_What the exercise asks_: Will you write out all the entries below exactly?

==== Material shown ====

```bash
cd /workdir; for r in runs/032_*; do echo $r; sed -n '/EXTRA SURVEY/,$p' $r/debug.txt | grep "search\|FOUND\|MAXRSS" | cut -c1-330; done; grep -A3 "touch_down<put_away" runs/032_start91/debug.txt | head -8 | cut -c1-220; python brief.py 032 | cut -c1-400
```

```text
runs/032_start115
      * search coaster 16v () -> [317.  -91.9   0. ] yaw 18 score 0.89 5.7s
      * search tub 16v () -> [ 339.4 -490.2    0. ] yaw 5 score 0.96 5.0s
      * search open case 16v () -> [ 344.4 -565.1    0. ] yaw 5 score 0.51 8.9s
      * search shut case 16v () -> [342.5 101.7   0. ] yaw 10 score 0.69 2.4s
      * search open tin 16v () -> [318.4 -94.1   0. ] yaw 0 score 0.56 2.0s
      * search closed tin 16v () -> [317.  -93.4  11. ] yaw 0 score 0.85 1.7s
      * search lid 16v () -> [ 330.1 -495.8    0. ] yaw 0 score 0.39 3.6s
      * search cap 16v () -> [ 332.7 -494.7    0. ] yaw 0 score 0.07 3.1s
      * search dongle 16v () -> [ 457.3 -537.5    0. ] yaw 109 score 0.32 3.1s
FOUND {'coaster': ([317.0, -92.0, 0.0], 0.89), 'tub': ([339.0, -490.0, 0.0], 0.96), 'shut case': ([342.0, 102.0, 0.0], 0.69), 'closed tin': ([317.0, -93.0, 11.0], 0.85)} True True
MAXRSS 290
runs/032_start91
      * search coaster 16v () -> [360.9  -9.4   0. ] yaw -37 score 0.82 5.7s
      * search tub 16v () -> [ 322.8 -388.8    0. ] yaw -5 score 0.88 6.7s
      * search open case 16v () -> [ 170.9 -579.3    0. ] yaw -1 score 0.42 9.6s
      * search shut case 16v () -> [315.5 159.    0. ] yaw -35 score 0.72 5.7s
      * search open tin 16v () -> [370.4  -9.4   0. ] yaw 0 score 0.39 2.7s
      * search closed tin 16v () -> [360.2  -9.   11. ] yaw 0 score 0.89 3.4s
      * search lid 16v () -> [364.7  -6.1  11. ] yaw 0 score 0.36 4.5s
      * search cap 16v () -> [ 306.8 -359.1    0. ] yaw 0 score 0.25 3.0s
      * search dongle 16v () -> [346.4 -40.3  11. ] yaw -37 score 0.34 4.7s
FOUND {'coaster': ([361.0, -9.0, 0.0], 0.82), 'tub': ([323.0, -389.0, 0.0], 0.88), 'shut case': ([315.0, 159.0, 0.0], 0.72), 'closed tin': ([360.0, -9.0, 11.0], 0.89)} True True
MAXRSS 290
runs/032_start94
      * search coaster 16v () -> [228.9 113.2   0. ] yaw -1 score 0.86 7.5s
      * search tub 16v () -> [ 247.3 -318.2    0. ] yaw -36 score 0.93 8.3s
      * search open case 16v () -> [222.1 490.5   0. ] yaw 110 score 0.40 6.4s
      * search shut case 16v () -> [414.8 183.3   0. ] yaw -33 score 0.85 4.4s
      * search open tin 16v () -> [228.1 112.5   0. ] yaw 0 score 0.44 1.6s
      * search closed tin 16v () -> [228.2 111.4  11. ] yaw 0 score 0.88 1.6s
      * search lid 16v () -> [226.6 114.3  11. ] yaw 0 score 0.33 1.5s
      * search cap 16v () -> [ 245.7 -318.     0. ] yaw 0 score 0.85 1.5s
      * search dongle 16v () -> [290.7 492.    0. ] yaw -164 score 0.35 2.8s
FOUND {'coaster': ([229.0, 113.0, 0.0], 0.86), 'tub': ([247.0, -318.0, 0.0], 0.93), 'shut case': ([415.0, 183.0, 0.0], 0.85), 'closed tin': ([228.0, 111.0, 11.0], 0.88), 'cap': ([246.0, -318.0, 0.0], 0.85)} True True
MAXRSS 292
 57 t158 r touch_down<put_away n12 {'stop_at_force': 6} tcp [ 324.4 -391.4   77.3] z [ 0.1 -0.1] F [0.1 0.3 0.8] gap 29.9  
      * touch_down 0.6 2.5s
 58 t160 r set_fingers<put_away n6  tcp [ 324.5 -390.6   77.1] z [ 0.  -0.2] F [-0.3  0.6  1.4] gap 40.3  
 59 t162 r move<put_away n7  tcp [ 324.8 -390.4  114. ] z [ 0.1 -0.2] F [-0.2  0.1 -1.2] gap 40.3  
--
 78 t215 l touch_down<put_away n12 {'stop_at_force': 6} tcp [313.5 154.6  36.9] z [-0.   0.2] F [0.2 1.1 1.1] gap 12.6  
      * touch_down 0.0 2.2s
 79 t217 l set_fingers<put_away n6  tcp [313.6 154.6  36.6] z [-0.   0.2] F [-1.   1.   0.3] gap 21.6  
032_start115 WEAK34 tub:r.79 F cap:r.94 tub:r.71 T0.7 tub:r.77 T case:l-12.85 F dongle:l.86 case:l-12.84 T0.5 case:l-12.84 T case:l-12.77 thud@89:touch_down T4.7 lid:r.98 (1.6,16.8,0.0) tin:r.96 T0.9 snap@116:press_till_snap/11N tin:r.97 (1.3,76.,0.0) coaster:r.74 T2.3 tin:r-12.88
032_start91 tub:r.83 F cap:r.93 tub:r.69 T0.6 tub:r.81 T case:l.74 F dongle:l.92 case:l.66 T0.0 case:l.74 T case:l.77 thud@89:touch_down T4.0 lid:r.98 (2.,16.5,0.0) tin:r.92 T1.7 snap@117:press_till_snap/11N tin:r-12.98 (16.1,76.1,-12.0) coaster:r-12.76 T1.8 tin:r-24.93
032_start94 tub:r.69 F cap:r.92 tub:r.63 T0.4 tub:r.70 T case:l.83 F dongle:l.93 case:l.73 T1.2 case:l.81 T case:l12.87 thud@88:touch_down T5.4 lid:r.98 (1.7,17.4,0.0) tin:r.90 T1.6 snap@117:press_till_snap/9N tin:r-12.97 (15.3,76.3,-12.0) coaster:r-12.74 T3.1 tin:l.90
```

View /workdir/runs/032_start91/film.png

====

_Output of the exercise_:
```bash
cd /workdir; for r in runs/032_*; do echo $r; sed -n '/EXTRA SURVEY/,$p' $r/debug.txt | grep "search\|FOUND\|MAXRSS" | cut -c1-330; done; grep -A3 "touch_down<put_away" runs/032_start91/debug.txt | head -8 | cut -c1-220; python brief.py 032 | cut -c1-400
```

```text
runs/032_start115
      * search coaster 16v () -> [317.  -91.9   0. ] yaw 18 score 0.89 5.7s
      * search tub 16v () -> [ 339.4 -490.2    0. ] yaw 5 score 0.96 5.0s
      * search open case 16v () -> [ 344.4 -565.1    0. ] yaw 5 score 0.51 8.9s
      * search shut case 16v () -> [342.5 101.7   0. ] yaw 10 score 0.69 2.4s
      * search open tin 16v () -> [318.4 -94.1   0. ] yaw 0 score 0.56 2.0s
      * search closed tin 16v () -> [317.  -93.4  11. ] yaw 0 score 0.85 1.7s
      * search lid 16v () -> [ 330.1 -495.8    0. ] yaw 0 score 0.39 3.6s
      * search cap 16v () -> [ 332.7 -494.7    0. ] yaw 0 score 0.07 3.1s
      * search dongle 16v () -> [ 457.3 -537.5    0. ] yaw 109 score 0.32 3.1s
FOUND {'coaster': ([317.0, -92.0, 0.0], 0.89), 'tub': ([339.0, -490.0, 0.0], 0.96), 'shut case': ([342.0, 102.0, 0.0], 0.69), 'closed tin': ([317.0, -93.0, 11.0], 0.85)} True True
MAXRSS 290
runs/032_start91
      * search coaster 16v () -> [360.9  -9.4   0. ] yaw -37 score 0.82 5.7s
      * search tub 16v () -> [ 322.8 -388.8    0. ] yaw -5 score 0.88 6.7s
      * search open case 16v () -> [ 170.9 -579.3    0. ] yaw -1 score 0.42 9.6s
      * search shut case 16v () -> [315.5 159.    0. ] yaw -35 score 0.72 5.7s
      * search open tin 16v () -> [370.4  -9.4   0. ] yaw 0 score 0.39 2.7s
      * search closed tin 16v () -> [360.2  -9.   11. ] yaw 0 score 0.89 3.4s
      * search lid 16v () -> [364.7  -6.1  11. ] yaw 0 score 0.36 4.5s
      * search cap 16v () -> [ 306.8 -359.1    0. ] yaw 0 score 0.25 3.0s
      * search dongle 16v () -> [346.4 -40.3  11. ] yaw -37 score 0.34 4.7s
FOUND {'coaster': ([361.0, -9.0, 0.0], 0.82), 'tub': ([323.0, -389.0, 0.0], 0.88), 'shut case': ([315.0, 159.0, 0.0], 0.72), 'closed tin': ([360.0, -9.0, 11.0], 0.89)} True True
MAXRSS 290
runs/032_start94
      * search coaster 16v () -> [228.9 113.2   0. ] yaw -1 score 0.86 7.5s
      * search tub 16v () -> [ 247.3 -318.2    0. ] yaw -36 score 0.93 8.3s
      * search open case 16v () -> [222.1 490.5   0. ] yaw 110 score 0.40 6.4s
      * search shut case 16v () -> [414.8 183.3   0. ] yaw -33 score 0.85 4.4s
      * search open tin 16v () -> [228.1 112.5   0. ] yaw 0 score 0.44 1.6s
      * search closed tin 16v () -> [228.2 111.4  11. ] yaw 0 score 0.88 1.6s
      * search lid 16v () -> [226.6 114.3  11. ] yaw 0 score 0.33 1.5s
      * search cap 16v () -> [ 245.7 -318.     0. ] yaw 0 score 0.85 1.5s
      * search dongle 16v () -> [290.7 492.    0. ] yaw -164 score 0.35 2.8s
FOUND {'coaster': ([229.0, 113.0, 0.0], 0.86), 'tub': ([247.0, -318.0, 0.0], 0.93), 'shut case': ([415.0, 183.0, 0.0], 0.85), 'closed tin': ([228.0, 111.0, 11.0], 0.88), 'cap': ([246.0, -318.0, 0.0], 0.85)} True True
MAXRSS 292
 57 t158 r touch_down<put_away n12 {'stop_at_force': 6} tcp [ 324.4 -391.4   77.3] z [ 0.1 -0.1] F [0.1 0.3 0.8] gap 29.9  
      * touch_down 0.6 2.5s
 58 t160 r set_fingers<put_away n6  tcp [ 324.5 -390.6   77.1] z [ 0.  -0.2] F [-0.3  0.6  1.4] gap 40.3  
 59 t162 r move<put_away n7  tcp [ 324.8 -390.4  114. ] z [ 0.1 -0.2] F [-0.2  0.1 -1.2] gap 40.3  
--
 78 t215 l touch_down<put_away n12 {'stop_at_force': 6} tcp [313.5 154.6  36.9] z [-0.   0.2] F [0.2 1.1 1.1] gap 12.6  
      * touch_down 0.0 2.2s
 79 t217 l set_fingers<put_away n6  tcp [313.6 154.6  36.6] z [-0.   0.2] F [-1.   1.   0.3] gap 21.6  
032_start115 WEAK34 tub:r.79 F cap:r.94 tub:r.71 T0.7 tub:r.77 T case:l-12.85 F dongle:l.86 case:l-12.84 T0.5 case:l-12.84 T case:l-12.77 thud@89:touch_down T4.7 lid:r.98 (1.6,16.8,0.0) tin:r.96 T0.9 snap@116:press_till_snap/11N tin:r.97 (1.3,76.,0.0) coaster:r.74 T2.3 tin:r-12.88
032_start91 tub:r.83 F cap:r.93 tub:r.69 T0.6 tub:r.81 T case:l.74 F dongle:l.92 case:l.66 T0.0 case:l.74 T case:l.77 thud@89:touch_down T4.0 lid:r.98 (2.,16.5,0.0) tin:r.92 T1.7 snap@117:press_till_snap/11N tin:r-12.98 (16.1,76.1,-12.0) coaster:r-12.76 T1.8 tin:r-24.93
032_start94 tub:r.69 F cap:r.92 tub:r.63 T0.4 tub:r.70 T case:l.83 F dongle:l.93 case:l.73 T1.2 case:l.81 T case:l12.87 thud@88:touch_down T5.4 lid:r.98 (1.7,17.4,0.0) tin:r.90 T1.6 snap@117:press_till_snap/9N tin:r-12.97 (15.3,76.3,-12.0) coaster:r-12.74 T3.1 tin:l.90
```

View /workdir/runs/032_start91/film.png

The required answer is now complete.